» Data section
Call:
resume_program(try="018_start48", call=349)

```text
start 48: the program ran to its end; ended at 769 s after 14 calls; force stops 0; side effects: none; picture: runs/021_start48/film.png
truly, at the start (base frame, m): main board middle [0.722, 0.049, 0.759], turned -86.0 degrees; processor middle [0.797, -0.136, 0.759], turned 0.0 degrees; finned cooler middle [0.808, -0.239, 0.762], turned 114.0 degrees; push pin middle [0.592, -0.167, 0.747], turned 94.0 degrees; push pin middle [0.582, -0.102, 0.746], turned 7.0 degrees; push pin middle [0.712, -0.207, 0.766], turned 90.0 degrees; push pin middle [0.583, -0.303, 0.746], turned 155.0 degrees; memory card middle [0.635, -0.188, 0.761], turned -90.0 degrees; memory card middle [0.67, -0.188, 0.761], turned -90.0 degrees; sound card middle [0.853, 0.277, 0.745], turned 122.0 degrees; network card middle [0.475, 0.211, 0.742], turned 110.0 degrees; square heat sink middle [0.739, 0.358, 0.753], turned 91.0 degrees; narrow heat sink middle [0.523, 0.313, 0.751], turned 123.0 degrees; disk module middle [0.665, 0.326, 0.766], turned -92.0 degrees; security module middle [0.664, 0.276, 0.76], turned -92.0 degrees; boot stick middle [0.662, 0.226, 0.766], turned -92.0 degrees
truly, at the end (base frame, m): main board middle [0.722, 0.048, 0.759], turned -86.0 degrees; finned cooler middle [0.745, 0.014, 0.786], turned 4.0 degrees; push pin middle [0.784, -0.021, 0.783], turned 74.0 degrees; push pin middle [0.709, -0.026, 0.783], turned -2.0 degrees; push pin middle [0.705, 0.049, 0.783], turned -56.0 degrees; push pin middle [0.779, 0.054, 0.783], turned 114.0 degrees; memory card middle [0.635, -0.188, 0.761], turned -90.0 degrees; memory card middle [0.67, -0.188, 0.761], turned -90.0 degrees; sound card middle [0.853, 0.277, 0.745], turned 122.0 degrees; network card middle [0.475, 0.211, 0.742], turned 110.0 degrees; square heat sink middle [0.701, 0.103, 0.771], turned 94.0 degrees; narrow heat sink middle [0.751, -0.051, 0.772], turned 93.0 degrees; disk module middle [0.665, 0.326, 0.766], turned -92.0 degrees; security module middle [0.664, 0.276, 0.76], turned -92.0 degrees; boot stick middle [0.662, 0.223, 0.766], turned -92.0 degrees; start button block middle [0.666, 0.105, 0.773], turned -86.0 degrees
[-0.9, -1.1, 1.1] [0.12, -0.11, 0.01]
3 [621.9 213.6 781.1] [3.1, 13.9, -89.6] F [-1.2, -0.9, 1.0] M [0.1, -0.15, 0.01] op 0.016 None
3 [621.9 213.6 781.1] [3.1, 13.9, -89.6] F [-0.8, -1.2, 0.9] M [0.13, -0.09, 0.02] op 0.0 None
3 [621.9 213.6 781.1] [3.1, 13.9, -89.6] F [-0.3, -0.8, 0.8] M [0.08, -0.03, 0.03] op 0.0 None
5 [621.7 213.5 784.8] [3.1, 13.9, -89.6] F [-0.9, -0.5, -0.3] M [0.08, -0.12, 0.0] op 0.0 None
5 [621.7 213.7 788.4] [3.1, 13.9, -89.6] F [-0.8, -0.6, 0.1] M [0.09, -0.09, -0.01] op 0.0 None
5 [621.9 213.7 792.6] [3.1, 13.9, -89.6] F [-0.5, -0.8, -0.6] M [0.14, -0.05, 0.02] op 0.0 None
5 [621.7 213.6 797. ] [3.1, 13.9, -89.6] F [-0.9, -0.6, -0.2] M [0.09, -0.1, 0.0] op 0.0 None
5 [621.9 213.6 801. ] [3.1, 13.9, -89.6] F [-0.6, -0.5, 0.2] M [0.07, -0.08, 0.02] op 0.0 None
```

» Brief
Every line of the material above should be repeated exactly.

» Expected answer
Call:
resume_program(try="018_start48", call=349)

```text
start 48: the program ran to its end; ended at 769 s after 14 calls; force stops 0; side effects: none; picture: runs/021_start48/film.png
truly, at the start (base frame, m): main board middle [0.722, 0.049, 0.759], turned -86.0 degrees; processor middle [0.797, -0.136, 0.759], turned 0.0 degrees; finned cooler middle [0.808, -0.239, 0.762], turned 114.0 degrees; push pin middle [0.592, -0.167, 0.747], turned 94.0 degrees; push pin middle [0.582, -0.102, 0.746], turned 7.0 degrees; push pin middle [0.712, -0.207, 0.766], turned 90.0 degrees; push pin middle [0.583, -0.303, 0.746], turned 155.0 degrees; memory card middle [0.635, -0.188, 0.761], turned -90.0 degrees; memory card middle [0.67, -0.188, 0.761], turned -90.0 degrees; sound card middle [0.853, 0.277, 0.745], turned 122.0 degrees; network card middle [0.475, 0.211, 0.742], turned 110.0 degrees; square heat sink middle [0.739, 0.358, 0.753], turned 91.0 degrees; narrow heat sink middle [0.523, 0.313, 0.751], turned 123.0 degrees; disk module middle [0.665, 0.326, 0.766], turned -92.0 degrees; security module middle [0.664, 0.276, 0.76], turned -92.0 degrees; boot stick middle [0.662, 0.226, 0.766], turned -92.0 degrees
truly, at the end (base frame, m): main board middle [0.722, 0.048, 0.759], turned -86.0 degrees; finned cooler middle [0.745, 0.014, 0.786], turned 4.0 degrees; push pin middle [0.784, -0.021, 0.783], turned 74.0 degrees; push pin middle [0.709, -0.026, 0.783], turned -2.0 degrees; push pin middle [0.705, 0.049, 0.783], turned -56.0 degrees; push pin middle [0.779, 0.054, 0.783], turned 114.0 degrees; memory card middle [0.635, -0.188, 0.761], turned -90.0 degrees; memory card middle [0.67, -0.188, 0.761], turned -90.0 degrees; sound card middle [0.853, 0.277, 0.745], turned 122.0 degrees; network card middle [0.475, 0.211, 0.742], turned 110.0 degrees; square heat sink middle [0.701, 0.103, 0.771], turned 94.0 degrees; narrow heat sink middle [0.751, -0.051, 0.772], turned 93.0 degrees; disk module middle [0.665, 0.326, 0.766], turned -92.0 degrees; security module middle [0.664, 0.276, 0.76], turned -92.0 degrees; boot stick middle [0.662, 0.223, 0.766], turned -92.0 degrees; start button block middle [0.666, 0.105, 0.773], turned -86.0 degrees
[-0.9, -1.1, 1.1] [0.12, -0.11, 0.01]
3 [621.9 213.6 781.1] [3.1, 13.9, -89.6] F [-1.2, -0.9, 1.0] M [0.1, -0.15, 0.01] op 0.016 None
3 [621.9 213.6 781.1] [3.1, 13.9, -89.6] F [-0.8, -1.2, 0.9] M [0.13, -0.09, 0.02] op 0.0 None
3 [621.9 213.6 781.1] [3.1, 13.9, -89.6] F [-0.3, -0.8, 0.8] M [0.08, -0.03, 0.03] op 0.0 None
5 [621.7 213.5 784.8] [3.1, 13.9, -89.6] F [-0.9, -0.5, -0.3] M [0.08, -0.12, 0.0] op 0.0 None
5 [621.7 213.7 788.4] [3.1, 13.9, -89.6] F [-0.8, -0.6, 0.1] M [0.09, -0.09, -0.01] op 0.0 None
5 [621.9 213.7 792.6] [3.1, 13.9, -89.6] F [-0.5, -0.8, -0.6] M [0.14, -0.05, 0.02] op 0.0 None
5 [621.7 213.6 797. ] [3.1, 13.9, -89.6] F [-0.9, -0.6, -0.2] M [0.09, -0.1, 0.0] op 0.0 None
5 [621.9 213.6 801. ] [3.1, 13.9, -89.6] F [-0.6, -0.5, 0.2] M [0.07, -0.08, 0.02] op 0.0 None
```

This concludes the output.